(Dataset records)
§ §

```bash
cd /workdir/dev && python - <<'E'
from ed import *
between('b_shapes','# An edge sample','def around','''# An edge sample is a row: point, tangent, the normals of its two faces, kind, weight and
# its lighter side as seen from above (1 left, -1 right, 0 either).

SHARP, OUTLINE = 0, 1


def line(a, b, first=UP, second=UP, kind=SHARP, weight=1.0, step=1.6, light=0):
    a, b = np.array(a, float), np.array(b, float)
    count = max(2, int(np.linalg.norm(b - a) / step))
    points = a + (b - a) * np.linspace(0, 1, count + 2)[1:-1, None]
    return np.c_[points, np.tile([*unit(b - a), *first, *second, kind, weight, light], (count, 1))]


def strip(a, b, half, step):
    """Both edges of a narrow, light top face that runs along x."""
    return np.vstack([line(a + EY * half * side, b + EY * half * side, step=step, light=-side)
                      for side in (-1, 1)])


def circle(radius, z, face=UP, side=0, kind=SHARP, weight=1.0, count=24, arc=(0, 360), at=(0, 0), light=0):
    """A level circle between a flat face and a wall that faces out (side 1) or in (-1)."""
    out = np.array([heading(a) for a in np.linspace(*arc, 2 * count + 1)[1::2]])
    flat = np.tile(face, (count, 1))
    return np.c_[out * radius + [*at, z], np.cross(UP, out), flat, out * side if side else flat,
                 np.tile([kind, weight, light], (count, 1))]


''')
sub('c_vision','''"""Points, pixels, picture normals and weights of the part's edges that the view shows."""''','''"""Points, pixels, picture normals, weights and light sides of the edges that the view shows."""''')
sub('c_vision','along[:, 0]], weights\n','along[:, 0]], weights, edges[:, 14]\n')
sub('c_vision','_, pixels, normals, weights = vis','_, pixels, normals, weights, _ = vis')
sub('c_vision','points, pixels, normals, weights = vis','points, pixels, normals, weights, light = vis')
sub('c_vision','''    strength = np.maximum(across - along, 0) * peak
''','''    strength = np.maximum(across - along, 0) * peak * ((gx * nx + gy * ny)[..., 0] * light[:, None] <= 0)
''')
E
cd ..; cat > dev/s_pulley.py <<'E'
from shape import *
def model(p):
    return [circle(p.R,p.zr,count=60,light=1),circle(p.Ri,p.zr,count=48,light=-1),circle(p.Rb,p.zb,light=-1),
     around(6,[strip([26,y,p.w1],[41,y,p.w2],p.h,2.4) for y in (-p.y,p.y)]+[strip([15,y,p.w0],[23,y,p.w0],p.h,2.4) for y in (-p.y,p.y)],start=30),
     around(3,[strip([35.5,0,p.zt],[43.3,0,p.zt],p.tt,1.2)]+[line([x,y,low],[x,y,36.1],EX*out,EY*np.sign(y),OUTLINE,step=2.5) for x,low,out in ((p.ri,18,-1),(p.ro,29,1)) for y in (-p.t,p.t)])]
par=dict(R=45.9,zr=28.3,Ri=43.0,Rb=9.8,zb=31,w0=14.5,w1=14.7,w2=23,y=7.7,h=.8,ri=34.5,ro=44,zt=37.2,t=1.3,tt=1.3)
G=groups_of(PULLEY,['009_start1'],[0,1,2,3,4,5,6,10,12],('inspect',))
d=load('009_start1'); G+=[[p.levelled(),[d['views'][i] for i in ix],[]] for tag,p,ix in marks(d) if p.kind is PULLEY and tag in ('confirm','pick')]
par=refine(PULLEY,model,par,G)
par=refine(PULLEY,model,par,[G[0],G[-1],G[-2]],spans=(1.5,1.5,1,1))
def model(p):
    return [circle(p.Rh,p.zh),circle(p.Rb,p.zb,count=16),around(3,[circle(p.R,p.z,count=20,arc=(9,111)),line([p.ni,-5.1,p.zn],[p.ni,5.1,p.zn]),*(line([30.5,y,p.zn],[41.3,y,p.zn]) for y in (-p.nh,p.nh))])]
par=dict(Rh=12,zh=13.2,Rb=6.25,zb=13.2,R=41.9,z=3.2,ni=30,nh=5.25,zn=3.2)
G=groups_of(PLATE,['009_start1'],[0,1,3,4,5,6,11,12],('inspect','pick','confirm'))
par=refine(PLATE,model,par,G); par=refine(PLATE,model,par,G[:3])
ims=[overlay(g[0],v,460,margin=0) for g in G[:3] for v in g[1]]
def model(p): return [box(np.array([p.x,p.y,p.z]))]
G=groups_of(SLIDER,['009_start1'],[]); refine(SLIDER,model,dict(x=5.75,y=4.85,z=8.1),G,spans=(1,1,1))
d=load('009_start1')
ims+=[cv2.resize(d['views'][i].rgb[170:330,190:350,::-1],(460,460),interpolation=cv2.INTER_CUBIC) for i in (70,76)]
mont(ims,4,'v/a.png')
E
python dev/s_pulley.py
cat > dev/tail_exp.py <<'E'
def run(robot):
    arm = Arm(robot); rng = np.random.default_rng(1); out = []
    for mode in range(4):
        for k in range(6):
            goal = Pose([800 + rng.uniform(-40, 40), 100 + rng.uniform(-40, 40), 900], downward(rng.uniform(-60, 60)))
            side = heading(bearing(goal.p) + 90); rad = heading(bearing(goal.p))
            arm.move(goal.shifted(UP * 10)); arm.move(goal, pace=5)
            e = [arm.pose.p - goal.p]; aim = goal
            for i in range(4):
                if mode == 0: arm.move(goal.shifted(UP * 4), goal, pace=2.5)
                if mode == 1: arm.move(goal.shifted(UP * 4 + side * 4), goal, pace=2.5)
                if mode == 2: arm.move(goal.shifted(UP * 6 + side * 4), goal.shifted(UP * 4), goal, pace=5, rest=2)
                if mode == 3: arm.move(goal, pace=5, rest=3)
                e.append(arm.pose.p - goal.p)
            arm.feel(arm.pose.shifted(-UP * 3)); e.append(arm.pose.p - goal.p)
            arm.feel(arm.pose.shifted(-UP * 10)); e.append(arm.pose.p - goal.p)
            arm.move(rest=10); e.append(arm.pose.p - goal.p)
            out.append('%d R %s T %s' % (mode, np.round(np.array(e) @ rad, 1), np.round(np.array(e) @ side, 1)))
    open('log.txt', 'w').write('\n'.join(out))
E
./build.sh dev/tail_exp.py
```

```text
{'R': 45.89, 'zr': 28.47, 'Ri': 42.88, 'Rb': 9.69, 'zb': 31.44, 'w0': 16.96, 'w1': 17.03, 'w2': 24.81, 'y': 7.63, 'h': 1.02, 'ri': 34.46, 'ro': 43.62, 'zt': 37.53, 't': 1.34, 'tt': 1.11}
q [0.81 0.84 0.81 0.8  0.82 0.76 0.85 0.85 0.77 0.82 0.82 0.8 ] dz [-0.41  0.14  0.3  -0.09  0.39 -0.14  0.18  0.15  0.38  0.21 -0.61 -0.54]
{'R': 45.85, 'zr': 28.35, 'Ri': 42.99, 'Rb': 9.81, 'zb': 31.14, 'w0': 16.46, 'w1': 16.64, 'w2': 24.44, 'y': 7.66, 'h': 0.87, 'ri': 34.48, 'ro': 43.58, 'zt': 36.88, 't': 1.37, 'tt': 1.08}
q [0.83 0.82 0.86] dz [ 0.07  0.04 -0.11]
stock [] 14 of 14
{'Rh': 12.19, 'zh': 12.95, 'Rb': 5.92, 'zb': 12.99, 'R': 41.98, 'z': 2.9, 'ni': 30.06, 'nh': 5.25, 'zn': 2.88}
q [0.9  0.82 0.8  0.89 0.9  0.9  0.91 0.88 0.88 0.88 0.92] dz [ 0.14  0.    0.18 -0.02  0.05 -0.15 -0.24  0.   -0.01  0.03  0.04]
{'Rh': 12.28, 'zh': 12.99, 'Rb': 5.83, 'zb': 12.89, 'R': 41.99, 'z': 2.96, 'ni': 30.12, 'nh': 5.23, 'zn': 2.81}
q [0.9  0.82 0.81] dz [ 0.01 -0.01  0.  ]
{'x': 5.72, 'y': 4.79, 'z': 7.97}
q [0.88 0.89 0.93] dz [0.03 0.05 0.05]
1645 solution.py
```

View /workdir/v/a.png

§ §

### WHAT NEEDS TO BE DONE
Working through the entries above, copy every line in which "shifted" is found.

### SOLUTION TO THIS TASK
            arm.move(goal.shifted(UP * 10)); arm.move(goal, pace=5)
                if mode == 0: arm.move(goal.shifted(UP * 4), goal, pace=2.5)
                if mode == 1: arm.move(goal.shifted(UP * 4 + side * 4), goal, pace=2.5)
                if mode == 2: arm.move(goal.shifted(UP * 6 + side * 4), goal.shifted(UP * 4), goal, pace=5, rest=2)
            arm.feel(arm.pose.shifted(-UP * 3)); e.append(arm.pose.p - goal.p)
            arm.feel(arm.pose.shifted(-UP * 10)); e.append(arm.pose.p - goal.p)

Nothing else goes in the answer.